On est tous gourmands, c’est un menu péché, pas encore un vice, sauf si on grignote du matin au soir des chips, des Triangolini, des Doritos, des barres chocolatées industrielles à 2 % de chocolat à l’intérieur, des bonbons chimiques... Et qu’on finit en dépression avec un diabète de type 2.
Si la gourmandise est inhérente à l’homme (et au chien, et au chat, et surtout à la femme), elle doit être nourrie avec des produits qui font sens, et on ne dit pas ça pour que ça rime avec Au Bon Sens, mais c’est la seule façon de faire cohabiter le menu péché et la nutrition, pour donner un plaisir qui ne se paye pas métaboliquement.
Comment faire pour devenir gourmand de bonnes choses, c’est-à-dire détourner sa gourmandise des choses attirantes mais de petite valeur, ou vertu, pour aller vers des choses en apparence moins attirantes, mais plus vertueuses pour le corps, sur la durée ? Il y a un parallèle facile que nous ne ferons pas avec les dames de petite vertu, ce n’est pas l’objet de cet article.

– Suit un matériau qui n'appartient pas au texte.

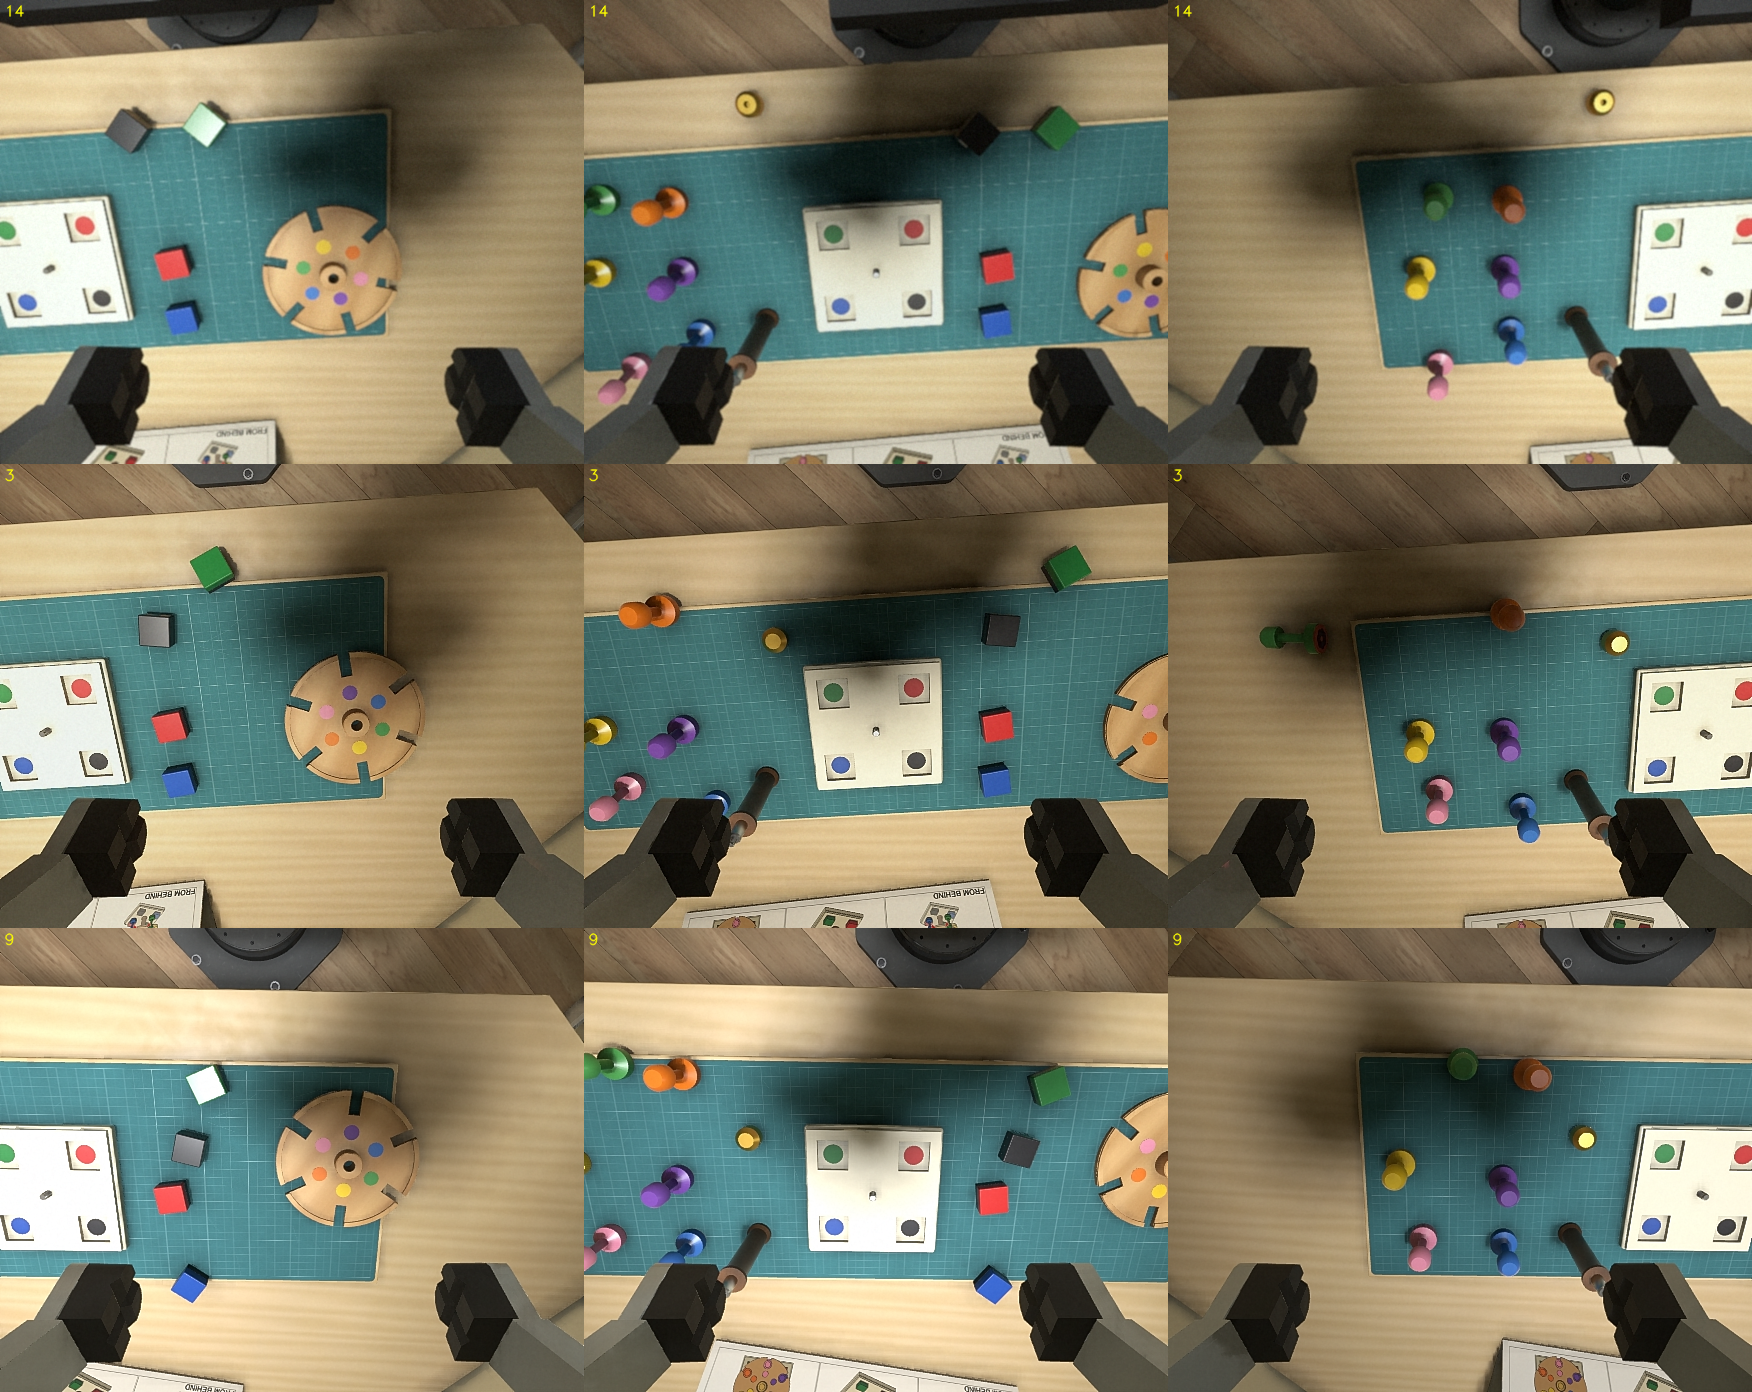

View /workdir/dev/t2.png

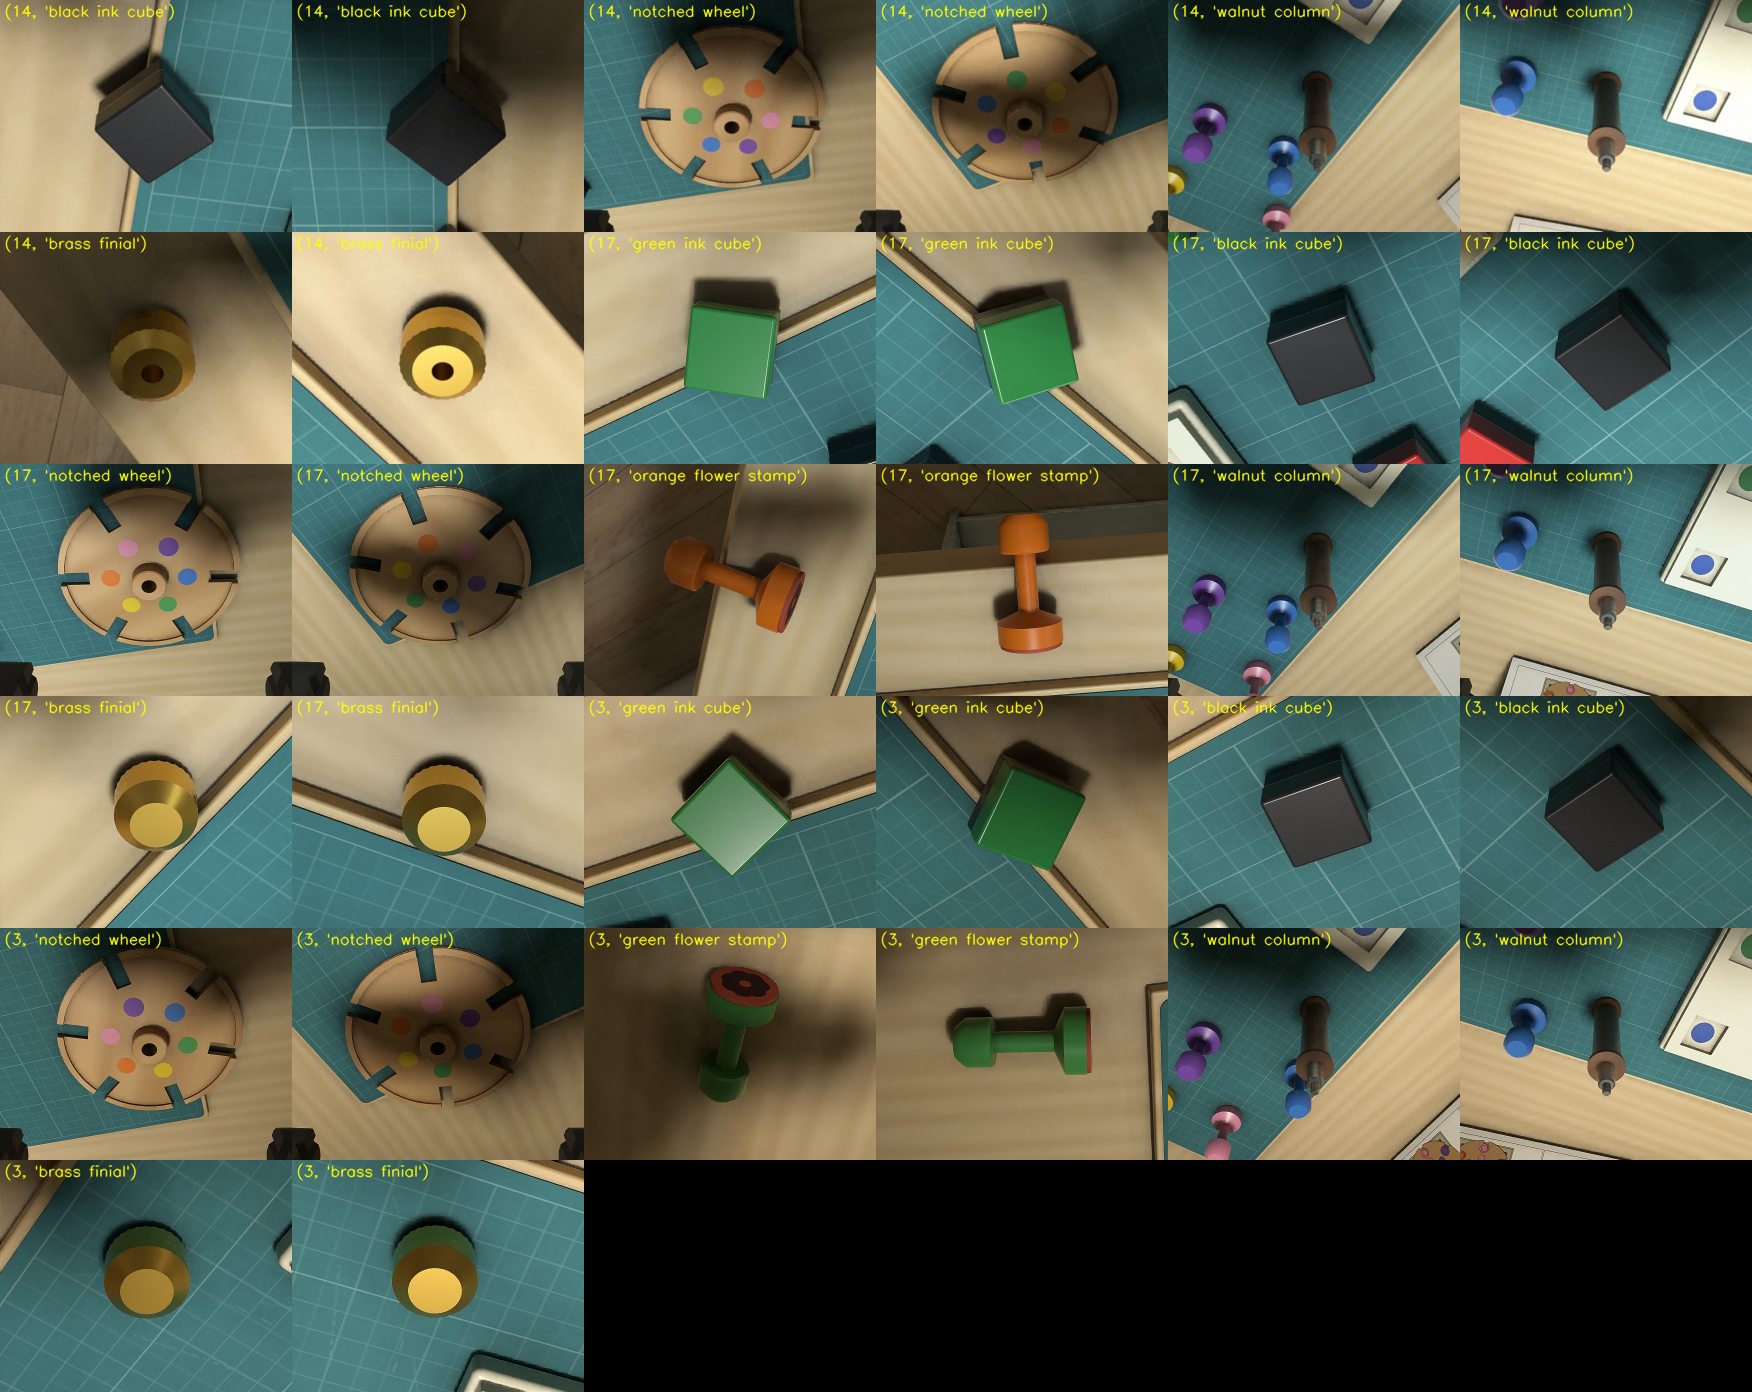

À 5’20, ce prêtre évoque « les manières chrétiennes de table », le grignotage et la retenue. Des principes qui vont être difficile à vendre dans les kebabs et tacos des quartiers, mais on n’a jamais dit qu’évangéliser serait un métier facile.
« On va circonscrire le plaisir de la bonne chère uniquement au moment où on passe à table, avec une nécessaire convivialité et avec un certain nombre de bonnes manières que l’on doit respecter afin de rendre possible le plaisir de la bonne chère. Tout ce qui est hors du moment où on est à table peut entraîner un dérèglement. Le grignotage hors repas, qui est condamné aujourd’hui par le discours diététique, est condamné par l’Église dès le Moyen Âge, comme étant la preuve d’un dérèglement alimentaire. »
Aujourd’hui, on ne défend pas les grignoteurs, mais c’est l’assemblée autour de la table, à la manière de la Cène, qui est chamboulée, avec la famille qui part dans tous les sens, chacun dans sa chambre avec son portable et son grignotage. La famille, c’est surtout ce repas commun, nous dirons la petite cène, la cènette (mieux que la dînette).
Si la famille est la cellule de base de la société, alors la table est le noyau de la cellule familiale.
Nous avons donc démontré qu’on pouvait gourmander sans tomber dans le vice de la gourmandise comme l’entend l’homme de la rue. On ne va pas non plus organiser un repas spécial pour goûter un chocolat, mais la vie est suffisamment dure pour qu’on ne se prive pas de petits plaisirs. La question est toujours la mesure. On sait tous que la retenue augmente le plaisir qui va suivre, ça marche pour la table comme pour le lit.
Certes, il y en a qui ne peuvent pas se retenir, soit par manque de volonté, soit par pathologie. Comme toujours, c’est inné ou acquis, ou un peu des deux. Mais on remarque que la société actuelle – maintenant on dit le Système (c’est moins anonyme et plus politique) – fait tout pour que la volonté personnelle soit affaiblie, que le plaisir soit immédiat.
La nourriture peut elle aussi être une arme contre la volonté ! Avec des choses chargées de sucre ou de sel, addictives, bien présentées, vendues par des femmes aguichantes, on pousse au péché. Le régime néolib pousse au péché (qui rapporte), comme Satan, et là on retombe sur les pattes de notre homme d’Église sur KTO (en fait il s’agit d’un chercheur du CNRS, mais il ressemble à un curé).
On a beaucoup parlé ici des vertus de la privation volontaire. Eh bien la diète n’est pas antinomique du picorage, de la gourmandise calculée : il suffit que les douceurs absorbées aient un sens, nutritionnellement parlant. C’est donc à la fois bon, et pas du tout mauvais !
Conclusion : la gourmandise est un vilain défaut, sauf si on sait ce qu’on mange et ce dont on a besoin.